Credit Suisse and the BAKBasel Economics institute both issued new predictions on Tuesday that were less optimistic than earlier forecasts following a slowdown in the second quarter this year.
The country’s second largest bank said it now expects the country’s Gross Domestic Product (GDP) to expand by 1.4 percent this year, well short of its earlier forecast of two percent.
The economy is expected to grow 1.6 percent next year, down from a previously expected 1.8 percent, Credit Suisse said.
The bank said a “super cycle”, consisting of low interest rates, a real estate price boom and high immigration rates, is coming to an end and the economy will slow down as a result.
The growth in the price of residential property has already weakened and Credit Suisse said its economists “assume the market will continue to cool in the coming year”.

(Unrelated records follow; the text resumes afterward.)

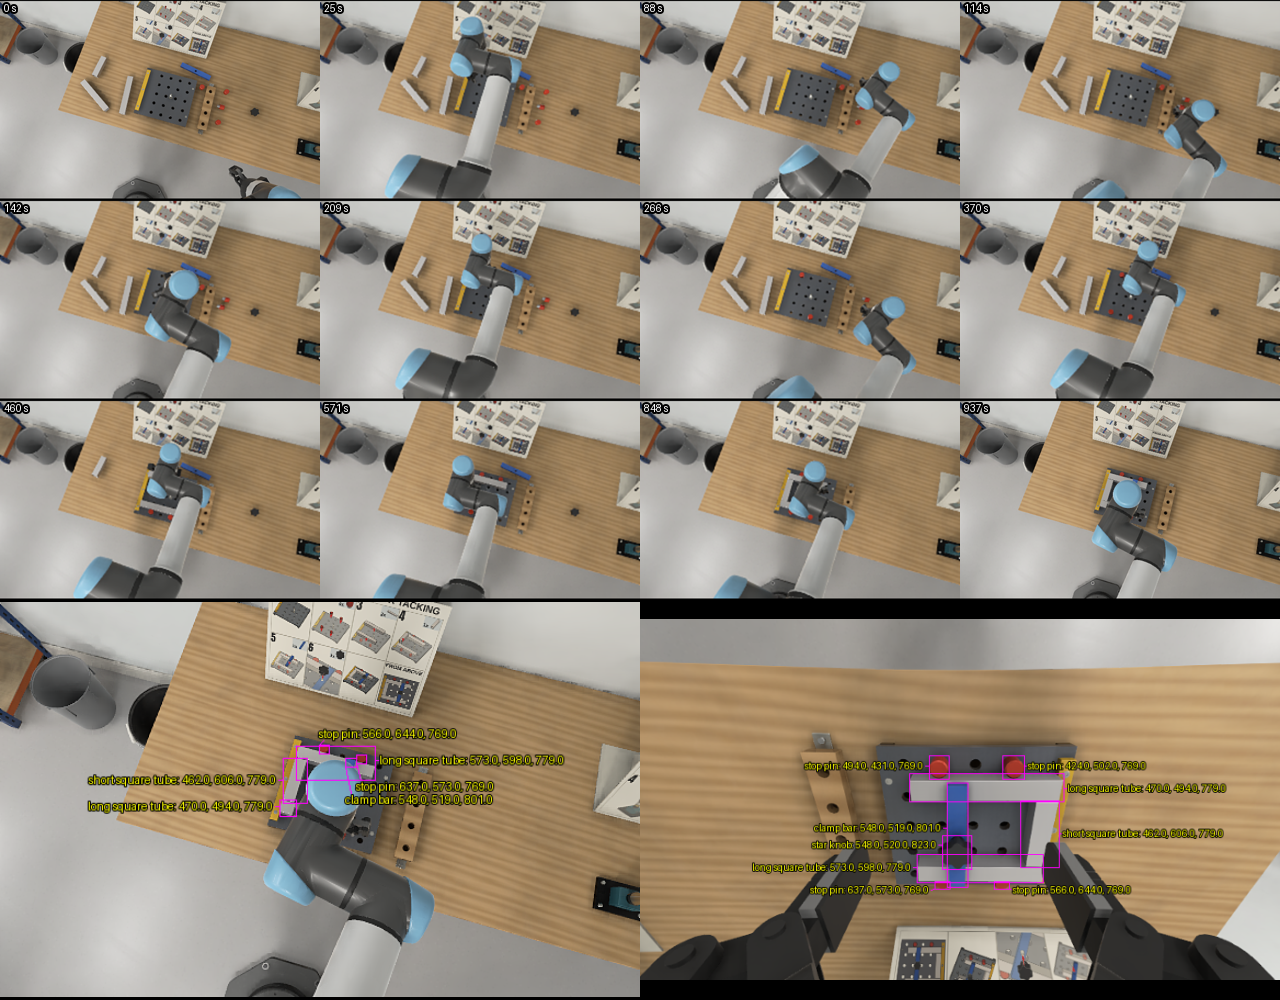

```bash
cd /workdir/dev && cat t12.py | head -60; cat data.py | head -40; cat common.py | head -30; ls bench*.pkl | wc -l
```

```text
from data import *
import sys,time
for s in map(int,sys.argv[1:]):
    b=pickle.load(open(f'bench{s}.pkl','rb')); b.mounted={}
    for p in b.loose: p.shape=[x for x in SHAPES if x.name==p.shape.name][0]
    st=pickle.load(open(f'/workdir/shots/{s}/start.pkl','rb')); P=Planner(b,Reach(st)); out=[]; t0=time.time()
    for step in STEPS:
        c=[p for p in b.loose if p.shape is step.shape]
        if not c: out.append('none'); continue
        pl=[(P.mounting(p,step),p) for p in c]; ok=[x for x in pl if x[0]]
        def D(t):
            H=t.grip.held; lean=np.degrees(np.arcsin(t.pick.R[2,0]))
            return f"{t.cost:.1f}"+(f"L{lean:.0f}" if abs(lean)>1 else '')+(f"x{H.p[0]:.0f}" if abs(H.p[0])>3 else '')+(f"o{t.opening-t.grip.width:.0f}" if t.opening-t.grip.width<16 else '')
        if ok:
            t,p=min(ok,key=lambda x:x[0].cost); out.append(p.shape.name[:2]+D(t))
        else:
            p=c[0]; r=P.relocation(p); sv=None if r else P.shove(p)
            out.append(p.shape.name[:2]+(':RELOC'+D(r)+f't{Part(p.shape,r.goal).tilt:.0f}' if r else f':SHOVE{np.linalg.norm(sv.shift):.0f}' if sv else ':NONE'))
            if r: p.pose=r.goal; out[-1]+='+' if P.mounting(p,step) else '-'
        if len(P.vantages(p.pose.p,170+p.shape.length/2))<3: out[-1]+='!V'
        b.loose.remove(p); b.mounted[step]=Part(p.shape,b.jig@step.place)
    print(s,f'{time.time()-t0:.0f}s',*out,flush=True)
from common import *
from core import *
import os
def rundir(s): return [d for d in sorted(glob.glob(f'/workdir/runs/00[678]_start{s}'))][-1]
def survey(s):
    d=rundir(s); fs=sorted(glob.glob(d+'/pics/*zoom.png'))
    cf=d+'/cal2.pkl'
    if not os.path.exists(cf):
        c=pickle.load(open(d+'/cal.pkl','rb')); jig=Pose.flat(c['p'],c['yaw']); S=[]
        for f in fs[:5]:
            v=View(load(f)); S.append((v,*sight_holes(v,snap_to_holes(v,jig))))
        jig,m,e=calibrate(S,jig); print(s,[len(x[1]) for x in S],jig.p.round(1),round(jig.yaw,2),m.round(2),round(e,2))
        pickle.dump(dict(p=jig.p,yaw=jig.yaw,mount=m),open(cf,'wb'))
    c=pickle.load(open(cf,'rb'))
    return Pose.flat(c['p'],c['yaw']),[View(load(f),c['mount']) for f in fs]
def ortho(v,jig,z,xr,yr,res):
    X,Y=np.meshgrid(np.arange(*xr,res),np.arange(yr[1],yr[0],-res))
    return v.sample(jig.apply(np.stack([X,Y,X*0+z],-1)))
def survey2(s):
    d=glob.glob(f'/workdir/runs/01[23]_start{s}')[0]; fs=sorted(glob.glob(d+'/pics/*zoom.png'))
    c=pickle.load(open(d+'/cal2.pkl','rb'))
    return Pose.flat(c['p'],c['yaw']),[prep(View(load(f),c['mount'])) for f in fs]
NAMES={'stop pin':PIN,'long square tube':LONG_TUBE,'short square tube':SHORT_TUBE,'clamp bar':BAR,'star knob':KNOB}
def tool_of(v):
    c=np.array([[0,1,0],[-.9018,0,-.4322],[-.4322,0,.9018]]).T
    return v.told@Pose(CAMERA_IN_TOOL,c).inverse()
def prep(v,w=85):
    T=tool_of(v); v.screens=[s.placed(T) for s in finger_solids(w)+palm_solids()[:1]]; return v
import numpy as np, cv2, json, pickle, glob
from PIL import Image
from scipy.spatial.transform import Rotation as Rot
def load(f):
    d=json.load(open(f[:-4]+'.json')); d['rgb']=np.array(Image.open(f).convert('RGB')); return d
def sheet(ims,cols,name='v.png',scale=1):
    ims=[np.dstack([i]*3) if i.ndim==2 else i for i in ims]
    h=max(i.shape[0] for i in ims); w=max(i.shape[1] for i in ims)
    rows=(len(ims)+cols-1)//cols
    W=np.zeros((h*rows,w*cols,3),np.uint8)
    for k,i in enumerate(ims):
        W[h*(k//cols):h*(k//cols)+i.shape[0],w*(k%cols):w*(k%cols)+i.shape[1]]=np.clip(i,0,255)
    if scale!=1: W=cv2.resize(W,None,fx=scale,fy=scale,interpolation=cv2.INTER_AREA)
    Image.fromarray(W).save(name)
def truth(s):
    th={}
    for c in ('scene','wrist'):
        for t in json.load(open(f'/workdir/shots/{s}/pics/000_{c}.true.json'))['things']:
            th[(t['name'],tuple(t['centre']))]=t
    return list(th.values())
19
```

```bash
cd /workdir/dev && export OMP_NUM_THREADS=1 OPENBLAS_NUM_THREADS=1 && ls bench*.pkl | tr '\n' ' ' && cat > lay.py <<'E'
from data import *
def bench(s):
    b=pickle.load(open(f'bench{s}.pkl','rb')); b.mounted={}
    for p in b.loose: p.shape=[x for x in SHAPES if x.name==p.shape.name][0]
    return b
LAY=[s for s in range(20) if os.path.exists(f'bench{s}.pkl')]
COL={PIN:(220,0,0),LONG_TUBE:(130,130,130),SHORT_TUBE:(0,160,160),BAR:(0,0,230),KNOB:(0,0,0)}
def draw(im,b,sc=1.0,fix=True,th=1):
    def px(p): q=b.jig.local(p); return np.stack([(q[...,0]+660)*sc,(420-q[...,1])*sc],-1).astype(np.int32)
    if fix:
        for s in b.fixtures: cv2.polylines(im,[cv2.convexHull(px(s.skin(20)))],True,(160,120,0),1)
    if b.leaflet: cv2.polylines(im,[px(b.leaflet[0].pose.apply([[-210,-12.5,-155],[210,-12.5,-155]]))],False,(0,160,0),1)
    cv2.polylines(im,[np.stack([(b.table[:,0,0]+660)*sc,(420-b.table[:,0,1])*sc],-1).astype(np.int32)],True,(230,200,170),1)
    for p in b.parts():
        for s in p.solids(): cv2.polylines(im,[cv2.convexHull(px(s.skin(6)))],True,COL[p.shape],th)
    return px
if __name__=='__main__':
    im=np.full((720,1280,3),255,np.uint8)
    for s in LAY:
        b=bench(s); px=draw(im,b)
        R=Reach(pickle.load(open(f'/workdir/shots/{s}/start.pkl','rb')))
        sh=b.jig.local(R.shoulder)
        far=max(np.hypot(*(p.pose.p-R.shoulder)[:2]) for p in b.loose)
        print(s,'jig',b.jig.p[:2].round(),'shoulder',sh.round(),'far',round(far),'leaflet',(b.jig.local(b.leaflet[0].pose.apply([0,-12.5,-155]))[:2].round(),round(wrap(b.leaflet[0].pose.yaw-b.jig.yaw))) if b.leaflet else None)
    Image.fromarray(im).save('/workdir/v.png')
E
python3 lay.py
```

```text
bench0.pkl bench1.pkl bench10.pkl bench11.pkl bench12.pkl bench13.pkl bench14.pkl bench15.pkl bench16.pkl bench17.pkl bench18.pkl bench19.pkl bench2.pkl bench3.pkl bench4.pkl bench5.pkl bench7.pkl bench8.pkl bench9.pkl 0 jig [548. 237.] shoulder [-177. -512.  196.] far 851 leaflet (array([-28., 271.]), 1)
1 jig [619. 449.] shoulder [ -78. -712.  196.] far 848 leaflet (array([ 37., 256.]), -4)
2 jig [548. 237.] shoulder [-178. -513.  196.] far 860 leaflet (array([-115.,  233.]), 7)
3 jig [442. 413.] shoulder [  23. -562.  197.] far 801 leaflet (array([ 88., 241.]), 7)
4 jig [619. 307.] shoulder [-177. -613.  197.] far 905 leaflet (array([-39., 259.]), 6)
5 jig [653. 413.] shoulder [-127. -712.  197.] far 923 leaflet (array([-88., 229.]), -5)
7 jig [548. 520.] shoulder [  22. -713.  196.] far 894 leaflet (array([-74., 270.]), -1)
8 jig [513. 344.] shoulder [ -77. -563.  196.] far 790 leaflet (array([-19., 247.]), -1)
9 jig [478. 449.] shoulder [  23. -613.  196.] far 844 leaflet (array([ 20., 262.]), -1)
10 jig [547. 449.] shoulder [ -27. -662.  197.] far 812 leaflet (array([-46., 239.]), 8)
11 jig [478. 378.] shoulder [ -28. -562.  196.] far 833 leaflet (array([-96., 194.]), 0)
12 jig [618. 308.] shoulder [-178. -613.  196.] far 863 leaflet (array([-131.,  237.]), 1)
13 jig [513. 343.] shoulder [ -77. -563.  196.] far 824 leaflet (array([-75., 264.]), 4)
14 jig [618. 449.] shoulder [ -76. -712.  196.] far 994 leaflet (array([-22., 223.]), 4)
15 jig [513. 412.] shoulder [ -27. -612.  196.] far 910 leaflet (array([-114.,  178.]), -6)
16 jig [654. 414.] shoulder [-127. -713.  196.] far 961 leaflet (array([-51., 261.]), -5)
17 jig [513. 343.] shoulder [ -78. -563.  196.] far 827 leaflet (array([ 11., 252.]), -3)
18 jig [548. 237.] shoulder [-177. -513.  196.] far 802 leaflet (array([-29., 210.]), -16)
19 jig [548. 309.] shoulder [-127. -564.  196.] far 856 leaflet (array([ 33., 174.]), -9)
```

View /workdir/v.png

Immigration, meanwhile, which has boosted the Swiss economy for the past several years, “has most likely passed its peak”, the bank said.
Consumer growth this year is predicted to be half the level seen in 2013, Credit Suisse said.
BAKBasel, which also predicted Swiss GDP growth this year of 1.4 percent , said uncertainty was hindering economic recovery.
Slow growth in the European Union, Switzerland’s largest trading partner, is one of the factors clouding prospects.
On September 4th, the European Central Bank lowered interest rates to an all-time low of 0.05 percent in a bid to stimulate activity.
BAKBasel reduced its forecast for 2015 to 1.9 percent growth from an earlier prediction of 2.3 percent.
The institute, noted however that weaker than anticipated growth figures for the first half of 2014 were influenced by special factors and there are good reasons to still believe in stronger results from exports and investment.
Government figures released last week showed the Swiss economy ground to a halt in the second quarter of 2014, stalling at the same level as the first quarter, although still 0.6 percent ahead of the same period a year earlier.